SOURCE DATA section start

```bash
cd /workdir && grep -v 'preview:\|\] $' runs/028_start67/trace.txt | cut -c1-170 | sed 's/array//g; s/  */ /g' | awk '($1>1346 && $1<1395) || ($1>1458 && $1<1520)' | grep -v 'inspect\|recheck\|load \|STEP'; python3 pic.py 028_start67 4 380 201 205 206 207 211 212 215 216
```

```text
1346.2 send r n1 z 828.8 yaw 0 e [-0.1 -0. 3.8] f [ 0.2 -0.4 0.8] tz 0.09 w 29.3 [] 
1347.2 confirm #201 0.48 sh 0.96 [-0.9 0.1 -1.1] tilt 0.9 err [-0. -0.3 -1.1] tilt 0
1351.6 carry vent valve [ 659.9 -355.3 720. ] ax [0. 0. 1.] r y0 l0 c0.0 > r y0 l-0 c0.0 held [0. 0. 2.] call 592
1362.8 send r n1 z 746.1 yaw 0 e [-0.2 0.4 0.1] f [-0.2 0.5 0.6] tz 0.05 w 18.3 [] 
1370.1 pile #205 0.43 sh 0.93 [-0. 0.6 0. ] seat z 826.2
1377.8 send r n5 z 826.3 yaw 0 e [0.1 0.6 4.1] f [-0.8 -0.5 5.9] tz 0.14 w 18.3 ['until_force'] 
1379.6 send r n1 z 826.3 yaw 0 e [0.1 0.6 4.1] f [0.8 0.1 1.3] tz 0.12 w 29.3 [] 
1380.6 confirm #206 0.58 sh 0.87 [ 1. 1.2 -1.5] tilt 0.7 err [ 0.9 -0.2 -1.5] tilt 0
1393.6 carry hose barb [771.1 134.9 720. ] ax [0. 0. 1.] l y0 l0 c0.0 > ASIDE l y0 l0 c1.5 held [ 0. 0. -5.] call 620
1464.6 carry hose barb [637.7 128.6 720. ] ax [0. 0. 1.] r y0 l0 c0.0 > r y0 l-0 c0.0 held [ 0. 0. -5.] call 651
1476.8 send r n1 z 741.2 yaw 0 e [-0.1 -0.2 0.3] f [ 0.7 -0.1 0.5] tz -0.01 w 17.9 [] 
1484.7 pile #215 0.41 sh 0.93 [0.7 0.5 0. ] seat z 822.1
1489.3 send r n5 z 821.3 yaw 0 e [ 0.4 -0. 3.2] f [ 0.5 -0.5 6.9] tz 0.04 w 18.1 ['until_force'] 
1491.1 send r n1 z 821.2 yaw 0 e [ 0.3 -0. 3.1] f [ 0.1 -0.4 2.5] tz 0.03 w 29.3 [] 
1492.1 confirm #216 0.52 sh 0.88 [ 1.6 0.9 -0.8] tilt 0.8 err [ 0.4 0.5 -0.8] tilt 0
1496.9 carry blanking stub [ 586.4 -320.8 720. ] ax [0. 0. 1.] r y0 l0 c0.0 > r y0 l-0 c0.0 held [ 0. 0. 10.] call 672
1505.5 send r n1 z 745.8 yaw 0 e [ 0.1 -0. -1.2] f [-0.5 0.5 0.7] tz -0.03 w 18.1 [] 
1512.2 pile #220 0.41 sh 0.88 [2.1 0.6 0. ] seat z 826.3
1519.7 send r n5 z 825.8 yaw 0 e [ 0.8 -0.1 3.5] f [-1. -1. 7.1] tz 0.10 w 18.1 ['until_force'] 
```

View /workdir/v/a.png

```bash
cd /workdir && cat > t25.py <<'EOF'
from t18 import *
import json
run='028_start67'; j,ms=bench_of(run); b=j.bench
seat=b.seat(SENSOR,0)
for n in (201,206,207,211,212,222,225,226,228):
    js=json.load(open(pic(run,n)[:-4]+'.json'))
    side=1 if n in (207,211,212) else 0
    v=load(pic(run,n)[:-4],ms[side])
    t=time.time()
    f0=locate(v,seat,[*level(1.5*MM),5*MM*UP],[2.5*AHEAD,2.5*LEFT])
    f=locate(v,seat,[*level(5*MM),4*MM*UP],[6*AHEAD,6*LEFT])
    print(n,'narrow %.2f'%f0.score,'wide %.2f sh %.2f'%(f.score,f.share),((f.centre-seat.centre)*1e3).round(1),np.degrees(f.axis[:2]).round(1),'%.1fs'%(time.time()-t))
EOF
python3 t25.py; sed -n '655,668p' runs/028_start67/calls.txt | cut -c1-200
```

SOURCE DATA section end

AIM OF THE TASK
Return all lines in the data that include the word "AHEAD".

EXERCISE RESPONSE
    f0=locate(v,seat,[*level(1.5*MM),5*MM*UP],[2.5*AHEAD,2.5*LEFT])
    f=locate(v,seat,[*level(5*MM),4*MM*UP],[6*AHEAD,6*LEFT])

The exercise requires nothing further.